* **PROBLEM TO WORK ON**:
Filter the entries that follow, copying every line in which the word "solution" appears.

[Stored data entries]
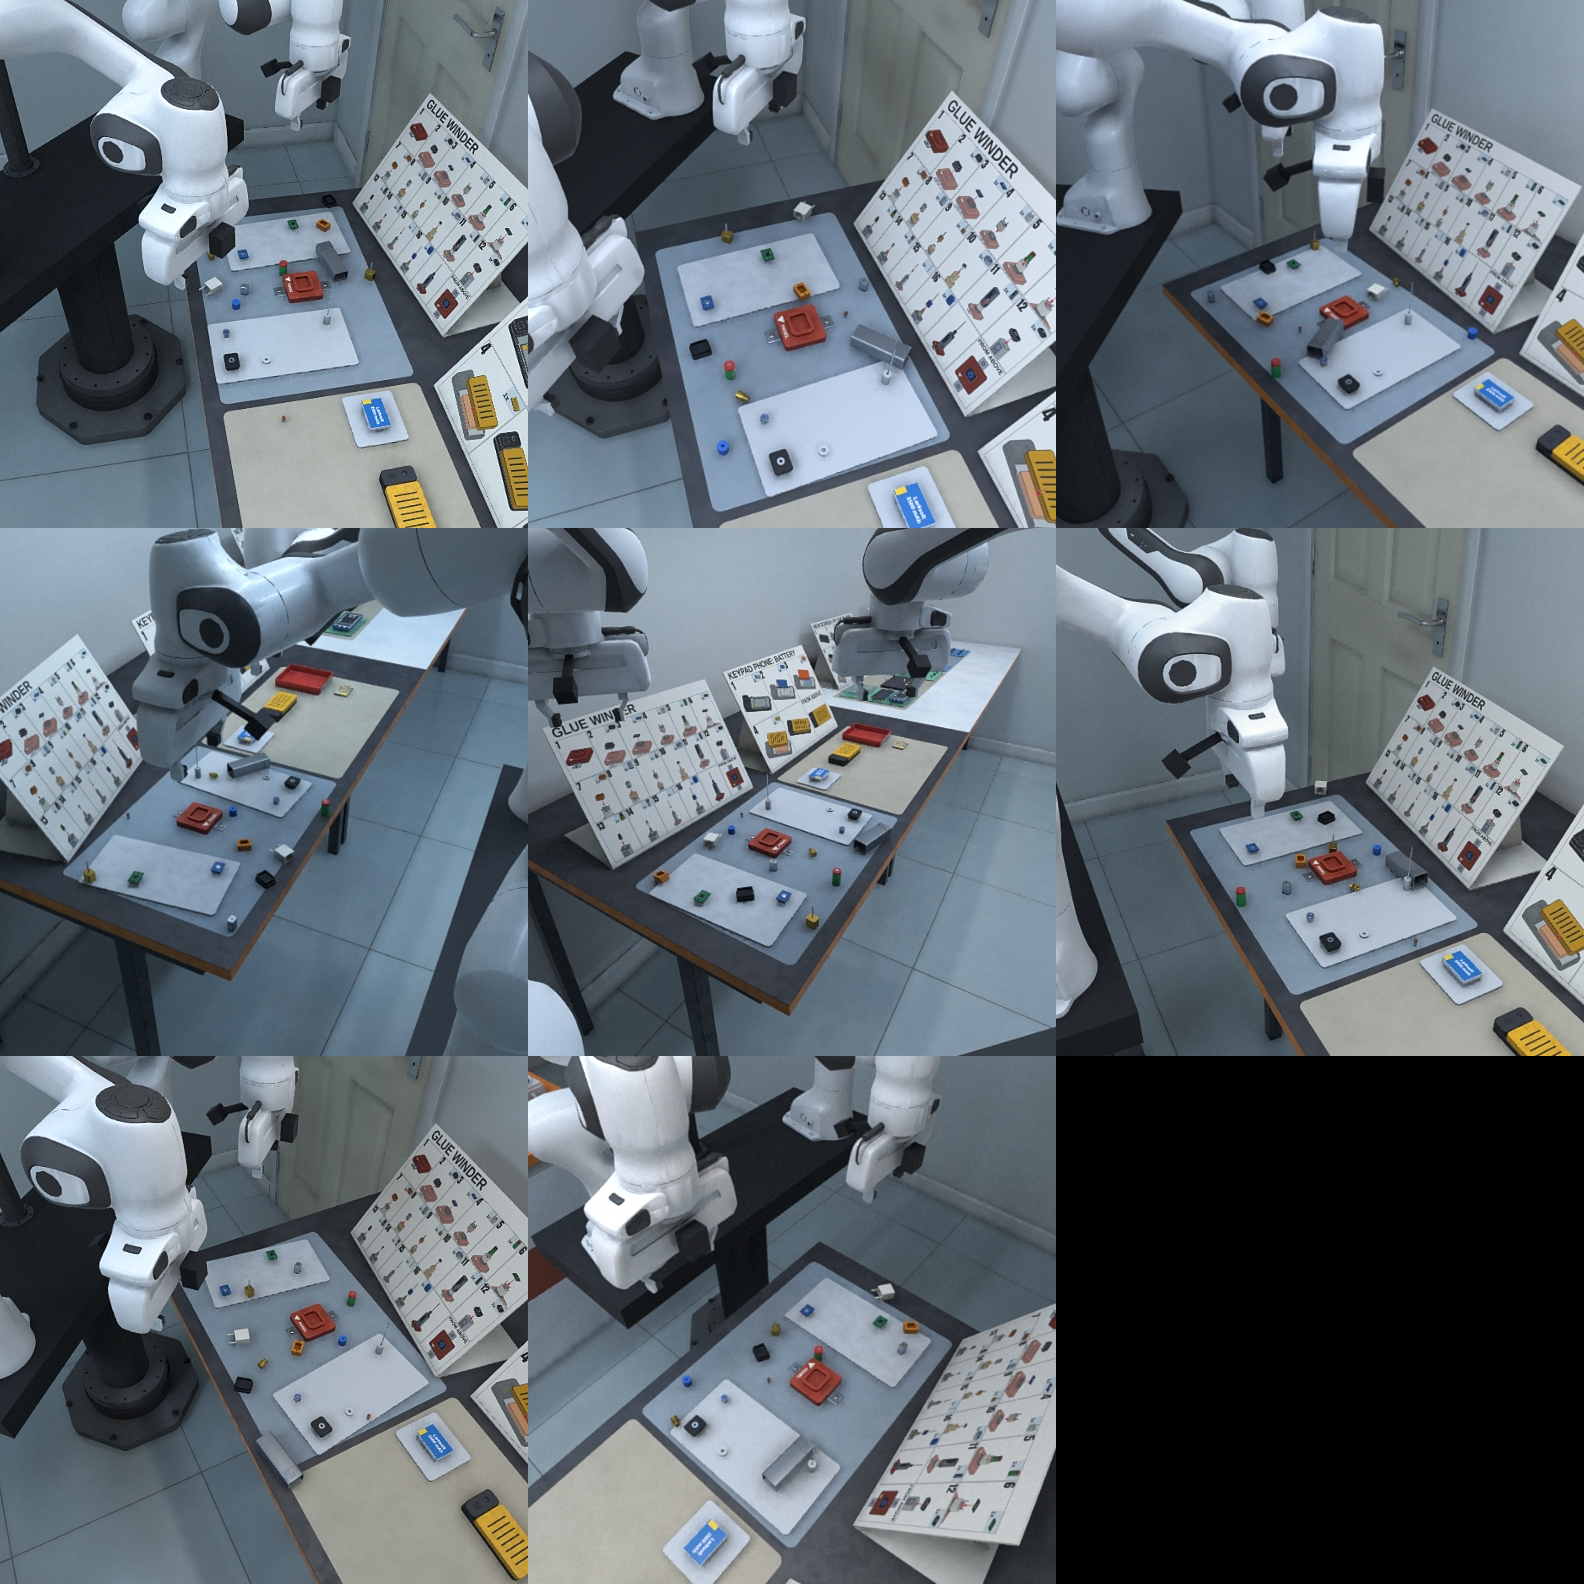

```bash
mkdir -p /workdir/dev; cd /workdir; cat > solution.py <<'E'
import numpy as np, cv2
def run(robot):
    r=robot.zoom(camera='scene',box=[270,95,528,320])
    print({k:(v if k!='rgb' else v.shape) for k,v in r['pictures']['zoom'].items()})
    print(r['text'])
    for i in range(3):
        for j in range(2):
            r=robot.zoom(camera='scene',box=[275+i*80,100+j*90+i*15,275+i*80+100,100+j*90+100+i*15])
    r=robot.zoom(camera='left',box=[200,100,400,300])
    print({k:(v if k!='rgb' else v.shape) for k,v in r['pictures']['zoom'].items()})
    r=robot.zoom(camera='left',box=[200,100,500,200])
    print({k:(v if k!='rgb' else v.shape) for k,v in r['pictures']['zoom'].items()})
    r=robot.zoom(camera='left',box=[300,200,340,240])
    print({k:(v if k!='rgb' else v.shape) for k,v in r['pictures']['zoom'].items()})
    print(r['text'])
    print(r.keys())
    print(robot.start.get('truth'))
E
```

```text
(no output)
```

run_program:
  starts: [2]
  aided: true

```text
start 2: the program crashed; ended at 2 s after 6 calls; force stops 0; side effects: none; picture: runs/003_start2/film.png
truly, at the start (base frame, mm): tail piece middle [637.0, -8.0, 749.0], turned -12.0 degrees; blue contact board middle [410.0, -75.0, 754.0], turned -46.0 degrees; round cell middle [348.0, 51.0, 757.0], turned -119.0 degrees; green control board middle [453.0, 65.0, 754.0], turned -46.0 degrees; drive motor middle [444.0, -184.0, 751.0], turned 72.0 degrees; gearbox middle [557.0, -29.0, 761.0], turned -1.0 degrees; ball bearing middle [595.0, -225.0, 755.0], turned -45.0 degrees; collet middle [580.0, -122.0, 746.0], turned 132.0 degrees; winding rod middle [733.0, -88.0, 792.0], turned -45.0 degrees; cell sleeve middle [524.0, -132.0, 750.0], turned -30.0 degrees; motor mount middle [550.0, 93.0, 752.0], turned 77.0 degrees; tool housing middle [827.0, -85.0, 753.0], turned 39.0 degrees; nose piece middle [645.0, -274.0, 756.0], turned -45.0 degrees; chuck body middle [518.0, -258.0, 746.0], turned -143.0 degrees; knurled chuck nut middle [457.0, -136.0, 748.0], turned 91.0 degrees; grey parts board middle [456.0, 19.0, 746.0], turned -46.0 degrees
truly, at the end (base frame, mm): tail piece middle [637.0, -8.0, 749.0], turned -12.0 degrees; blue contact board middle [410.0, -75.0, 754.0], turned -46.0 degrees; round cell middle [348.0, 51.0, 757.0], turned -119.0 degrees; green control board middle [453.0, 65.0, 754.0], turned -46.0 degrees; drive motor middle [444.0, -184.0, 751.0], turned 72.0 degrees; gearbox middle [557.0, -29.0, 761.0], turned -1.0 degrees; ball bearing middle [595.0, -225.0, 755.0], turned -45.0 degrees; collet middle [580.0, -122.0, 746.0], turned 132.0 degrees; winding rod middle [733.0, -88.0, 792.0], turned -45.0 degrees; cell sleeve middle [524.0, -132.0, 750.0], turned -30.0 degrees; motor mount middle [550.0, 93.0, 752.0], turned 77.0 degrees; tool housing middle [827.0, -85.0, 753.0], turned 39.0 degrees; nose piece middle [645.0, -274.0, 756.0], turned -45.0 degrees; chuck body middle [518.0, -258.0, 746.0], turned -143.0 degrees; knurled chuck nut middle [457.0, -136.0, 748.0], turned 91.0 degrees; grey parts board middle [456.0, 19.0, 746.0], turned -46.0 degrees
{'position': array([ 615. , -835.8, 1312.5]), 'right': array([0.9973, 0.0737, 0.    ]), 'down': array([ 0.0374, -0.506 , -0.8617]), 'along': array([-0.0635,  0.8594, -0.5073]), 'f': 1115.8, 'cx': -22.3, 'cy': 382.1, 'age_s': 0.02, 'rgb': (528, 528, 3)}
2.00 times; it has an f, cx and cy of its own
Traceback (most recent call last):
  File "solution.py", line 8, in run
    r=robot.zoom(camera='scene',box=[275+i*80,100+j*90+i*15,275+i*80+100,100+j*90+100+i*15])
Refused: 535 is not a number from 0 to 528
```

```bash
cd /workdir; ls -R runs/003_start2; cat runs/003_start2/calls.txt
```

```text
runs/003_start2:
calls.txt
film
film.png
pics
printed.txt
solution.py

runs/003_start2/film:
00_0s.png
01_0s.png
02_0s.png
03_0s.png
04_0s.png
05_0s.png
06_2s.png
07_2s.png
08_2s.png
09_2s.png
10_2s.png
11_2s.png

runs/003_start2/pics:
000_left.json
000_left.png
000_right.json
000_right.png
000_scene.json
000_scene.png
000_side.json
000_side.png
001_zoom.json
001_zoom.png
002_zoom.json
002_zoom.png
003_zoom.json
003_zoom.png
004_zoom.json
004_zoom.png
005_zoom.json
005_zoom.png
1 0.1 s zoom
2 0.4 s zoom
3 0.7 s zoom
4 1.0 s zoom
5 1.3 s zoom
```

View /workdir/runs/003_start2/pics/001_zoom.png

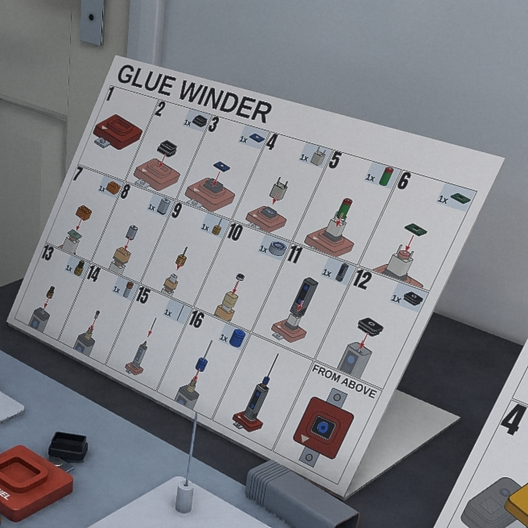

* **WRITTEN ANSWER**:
mkdir -p /workdir/dev; cd /workdir; cat > solution.py <<'E'
  File "solution.py", line 8, in run
solution.py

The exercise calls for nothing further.